Date of Award

2025

Document Type

Open Access Dissertation

Degree Name

Doctor of Philosophy in Civil Engineering (PhD)

Administrative Home Department

Department of Civil, Environmental, and Geospatial Engineering

Advisor 1

Qingli Dai

Advisor 2

Pasi Lautala

Committee Member 1

Colin Brooks

Committee Member 2

Laura Brown

Abstract

Intelligent Transportation Systems (ITS) are increasingly shifting toward data-driven and artificial intelligence-based frameworks that integrate sensing, prediction, and control to enhance mobility efficiency, safety, and adaptability. This dissertation contributes to the development of next-generation ITS through three complementary studies focusing on flexible traffic monitoring, real-time traffic forecasting, and stability-aware vehicle control. The first study develops a multi-drone framework for wide-view corridor traffic analysis and origin-destination (OD) estimation.

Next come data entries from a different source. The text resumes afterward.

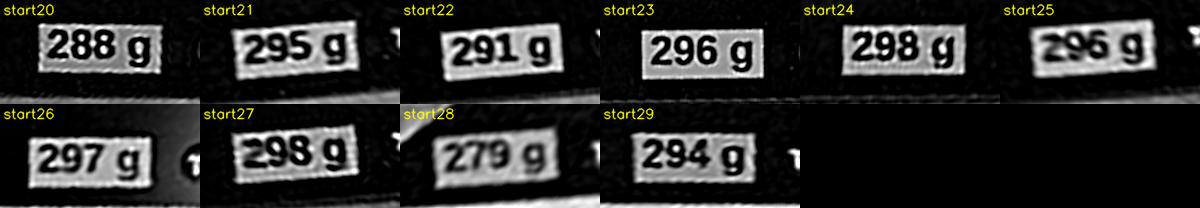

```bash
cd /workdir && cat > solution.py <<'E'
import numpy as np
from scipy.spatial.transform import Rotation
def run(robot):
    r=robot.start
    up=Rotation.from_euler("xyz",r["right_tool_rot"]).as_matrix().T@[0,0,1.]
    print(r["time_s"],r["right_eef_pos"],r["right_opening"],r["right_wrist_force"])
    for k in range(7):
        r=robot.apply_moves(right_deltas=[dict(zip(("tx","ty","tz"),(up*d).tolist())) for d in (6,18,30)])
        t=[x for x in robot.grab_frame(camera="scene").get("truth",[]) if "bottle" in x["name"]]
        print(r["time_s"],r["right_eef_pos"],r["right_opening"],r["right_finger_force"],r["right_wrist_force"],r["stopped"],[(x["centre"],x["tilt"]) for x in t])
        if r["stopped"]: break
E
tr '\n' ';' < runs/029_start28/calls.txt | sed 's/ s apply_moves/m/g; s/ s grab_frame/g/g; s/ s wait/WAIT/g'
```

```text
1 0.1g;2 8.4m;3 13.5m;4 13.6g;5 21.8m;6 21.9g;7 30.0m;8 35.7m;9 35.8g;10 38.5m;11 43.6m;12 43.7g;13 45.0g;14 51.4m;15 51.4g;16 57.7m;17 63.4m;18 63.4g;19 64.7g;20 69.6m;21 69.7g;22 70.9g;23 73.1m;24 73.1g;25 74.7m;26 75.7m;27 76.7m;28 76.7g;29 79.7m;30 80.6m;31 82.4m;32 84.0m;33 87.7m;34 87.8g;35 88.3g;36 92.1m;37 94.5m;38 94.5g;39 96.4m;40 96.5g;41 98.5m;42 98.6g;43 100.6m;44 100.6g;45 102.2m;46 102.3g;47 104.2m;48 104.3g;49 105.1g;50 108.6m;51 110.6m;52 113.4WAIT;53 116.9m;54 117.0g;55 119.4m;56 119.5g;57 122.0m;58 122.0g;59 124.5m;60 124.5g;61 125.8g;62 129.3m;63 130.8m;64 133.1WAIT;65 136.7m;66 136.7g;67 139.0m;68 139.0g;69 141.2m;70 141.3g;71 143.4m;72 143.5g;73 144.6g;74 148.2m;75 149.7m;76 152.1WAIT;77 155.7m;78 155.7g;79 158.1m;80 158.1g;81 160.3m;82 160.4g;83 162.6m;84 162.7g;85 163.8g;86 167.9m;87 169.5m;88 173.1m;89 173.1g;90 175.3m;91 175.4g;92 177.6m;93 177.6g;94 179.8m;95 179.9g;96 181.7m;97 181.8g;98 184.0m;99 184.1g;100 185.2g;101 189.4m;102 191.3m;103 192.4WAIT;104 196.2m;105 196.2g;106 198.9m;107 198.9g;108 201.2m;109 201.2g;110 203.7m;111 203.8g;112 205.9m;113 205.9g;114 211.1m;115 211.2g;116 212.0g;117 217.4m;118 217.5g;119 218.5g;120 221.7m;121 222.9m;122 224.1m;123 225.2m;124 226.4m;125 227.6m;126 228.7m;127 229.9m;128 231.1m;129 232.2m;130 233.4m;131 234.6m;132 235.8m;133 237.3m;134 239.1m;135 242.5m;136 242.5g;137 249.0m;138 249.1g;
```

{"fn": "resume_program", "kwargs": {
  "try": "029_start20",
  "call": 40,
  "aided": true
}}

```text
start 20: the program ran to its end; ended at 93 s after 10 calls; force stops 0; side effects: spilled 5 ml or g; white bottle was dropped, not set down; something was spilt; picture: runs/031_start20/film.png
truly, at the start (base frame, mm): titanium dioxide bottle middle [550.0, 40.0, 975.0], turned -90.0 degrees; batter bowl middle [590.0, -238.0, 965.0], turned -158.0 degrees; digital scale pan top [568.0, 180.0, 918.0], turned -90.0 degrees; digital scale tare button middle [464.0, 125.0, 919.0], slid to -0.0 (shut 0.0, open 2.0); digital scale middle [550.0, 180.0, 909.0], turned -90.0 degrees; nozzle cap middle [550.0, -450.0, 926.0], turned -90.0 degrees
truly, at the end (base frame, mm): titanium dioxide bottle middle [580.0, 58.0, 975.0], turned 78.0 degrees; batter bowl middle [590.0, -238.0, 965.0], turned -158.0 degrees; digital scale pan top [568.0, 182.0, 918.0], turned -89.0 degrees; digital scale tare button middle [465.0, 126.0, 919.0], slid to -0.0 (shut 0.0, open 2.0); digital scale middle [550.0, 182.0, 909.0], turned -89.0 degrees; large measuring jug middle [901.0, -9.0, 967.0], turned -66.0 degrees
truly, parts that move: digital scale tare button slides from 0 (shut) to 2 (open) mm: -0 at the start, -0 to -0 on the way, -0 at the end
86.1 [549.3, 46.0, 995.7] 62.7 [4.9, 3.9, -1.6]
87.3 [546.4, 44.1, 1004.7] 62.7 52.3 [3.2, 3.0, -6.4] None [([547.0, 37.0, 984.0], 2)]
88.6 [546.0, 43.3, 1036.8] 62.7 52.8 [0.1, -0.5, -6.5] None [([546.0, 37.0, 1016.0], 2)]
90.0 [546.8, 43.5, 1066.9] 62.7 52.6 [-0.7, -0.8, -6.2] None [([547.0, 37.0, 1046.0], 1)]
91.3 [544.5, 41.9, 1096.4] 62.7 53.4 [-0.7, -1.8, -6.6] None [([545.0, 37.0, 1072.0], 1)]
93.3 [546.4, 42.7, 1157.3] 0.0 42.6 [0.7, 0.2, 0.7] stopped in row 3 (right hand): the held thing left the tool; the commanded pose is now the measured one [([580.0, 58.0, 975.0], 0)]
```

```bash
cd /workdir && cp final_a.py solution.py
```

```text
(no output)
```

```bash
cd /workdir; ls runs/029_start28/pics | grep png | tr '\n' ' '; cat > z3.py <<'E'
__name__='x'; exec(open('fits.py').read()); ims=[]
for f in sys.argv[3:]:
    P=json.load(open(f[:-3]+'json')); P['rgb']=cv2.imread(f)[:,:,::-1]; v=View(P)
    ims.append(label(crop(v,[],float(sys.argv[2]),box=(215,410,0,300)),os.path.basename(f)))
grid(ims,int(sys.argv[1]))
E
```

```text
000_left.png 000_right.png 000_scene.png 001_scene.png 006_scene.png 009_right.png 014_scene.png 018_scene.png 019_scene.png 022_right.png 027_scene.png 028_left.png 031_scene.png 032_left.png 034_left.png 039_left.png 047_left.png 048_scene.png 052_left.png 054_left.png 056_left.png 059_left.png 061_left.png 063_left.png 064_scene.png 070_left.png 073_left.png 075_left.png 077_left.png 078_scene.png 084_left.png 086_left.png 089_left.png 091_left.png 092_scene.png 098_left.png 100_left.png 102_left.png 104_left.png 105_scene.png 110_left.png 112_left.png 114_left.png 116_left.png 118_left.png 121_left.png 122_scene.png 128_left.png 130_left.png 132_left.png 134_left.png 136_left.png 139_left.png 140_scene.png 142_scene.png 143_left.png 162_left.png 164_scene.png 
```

By coordinating multiple unmanned aerial vehicles, as demonstrated with two drones in this study, the framework enables continuous vehicle tracking across extended corridors. A deep learning-based pipeline combining vehicle detection and tracking automatically reconstructs vehicle trajectories and matches them across drone views. Field experiments conducted at a freeway weaving section achieved over 91% accuracy in OD flow estimation compared with ground-truth data, demonstrating the framework’s effectiveness for scalable and high-resolution traffic monitoring. The second study proposes a day-specific spatial-temporal graph convolutional network (Day-STGCN) for real-time traffic forecasting. Building upon the classical STGCN architecture, the model integrates rolling historical time-dependent features with day-type categorization to capture both short-term variations and long-term recurring patterns. Using real-world sensor data, the model significantly improves prediction accuracy over baseline graph neural networks, providing robust day-aware forecasting that reflects realistic daily traffic dynamics. The third study investigates cooperative adaptive cruise control (CACC) and its effects on traffic string stability under varying market penetration rates of connected and automated vehicles (CAVs). Analytical derivations establish explicit stability conditions linking controller parameters, time headway, and control intervals in both homogeneous and heterogeneous traffic flows. The results reveal that appropriately designed CACC controllers enhance string stability even in mixed environments with different types of vehicles. Collectively, these studies present an integrated framework that advances ITS through data-driven sensing, learning, and control, offering theoretical and practical foundations for more intelligent, responsive, and stable transportation systems.